Vari allagamenti, incendi, perdite di gas metano e addirittura sei morti durante i lavori rallentarono la realizzazione del tunnel tanto da bloccarsi per sette anni tra il 1828 e il 1835, prima di ripartire dopo un nuovo rifinanziamento. Nel frattempo, le lungaggini dovute alla pericolosità della costruzione, fecero diventare la galleria un bersaglio facile dell’humour londinese, che si amplificò quando vennero resi noti i costi necessari per la sua realizzazione: ben 454.000 sterline per lo scavo e altre 180.000 per l’allestimento, ben oltre le previsioni iniziali.
Il Thames Tunnel venne finalmente completato nel 1843, diventando ufficialmente la prima galleria sottomarina al mondo: lunga 396 metri e larga 11, essa non dimostrò soltanto la fattibilità dello scavo di tunnel sotto grandi corpi d’acqua ma aprì anche la strada a ulteriori sviluppi nella tecnologia delle TBM. Il rivestimento della galleria, al termine dei lavori, fu realizzato con la bellezza di sette milioni di mattoni. Nonostante le ironie iniziali, la galleria del Tamigi divenne ben presto un’attrazione turistica e una meraviglia ingegneristica del suo tempo (qualcuno la definì addirittura come «l’ottava meraviglia del mondo»), dimostrando che le applicazioni pratiche dell’ingegneria civile erano in grado di superare barriere naturali apparentemente insormontabili.
Negli anni successivi vennero sviluppati numerosi brevetti che, ispirandosi alla macchina di Brunel, introdussero cambiamenti significativi come lo scudo cilindrico, la capacità di iniettare malte cementizie nel divario tra scudo e terreno o l’avanzamento in un unico blocco dello scudo.

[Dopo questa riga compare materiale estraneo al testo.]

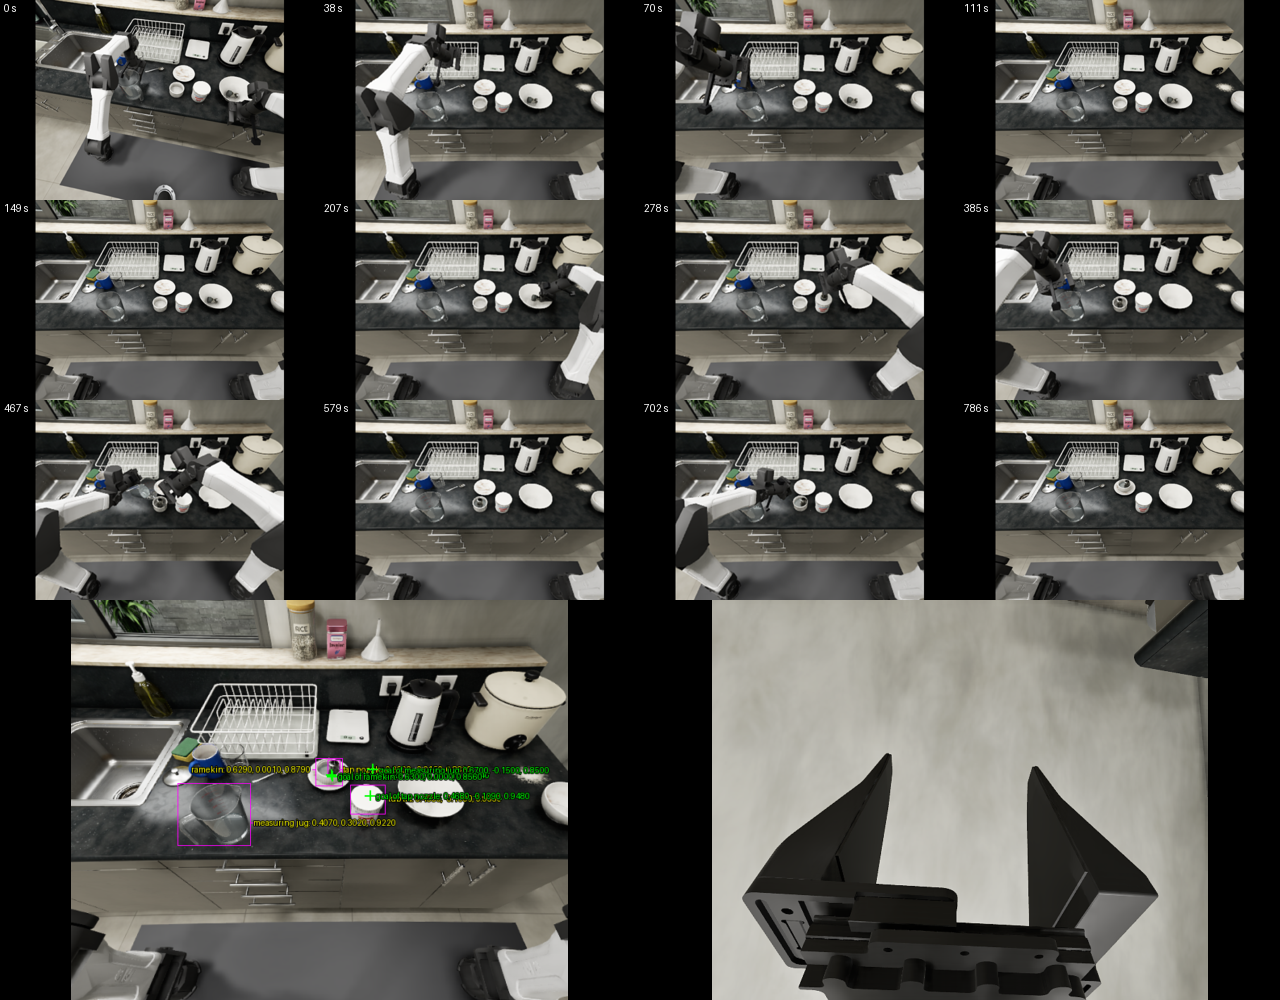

Ma la visione di Marc Isambard Brunel e l’invenzione del Tunnelling Shield rappresentano una pietra miliare della storia delle TBM e dell’ingegneria geotecnica. Questo primo passo ha aperto la strada a duecento anni di progressi e innovazioni che hanno reso possibile la realizzazione di progetti di gallerie sempre più ambiziosi e complessi, passando da una “semplice” macchina scudata alle attuali TBM, mastodontiche, automatizzate e molto più veloci nell’avanzamento.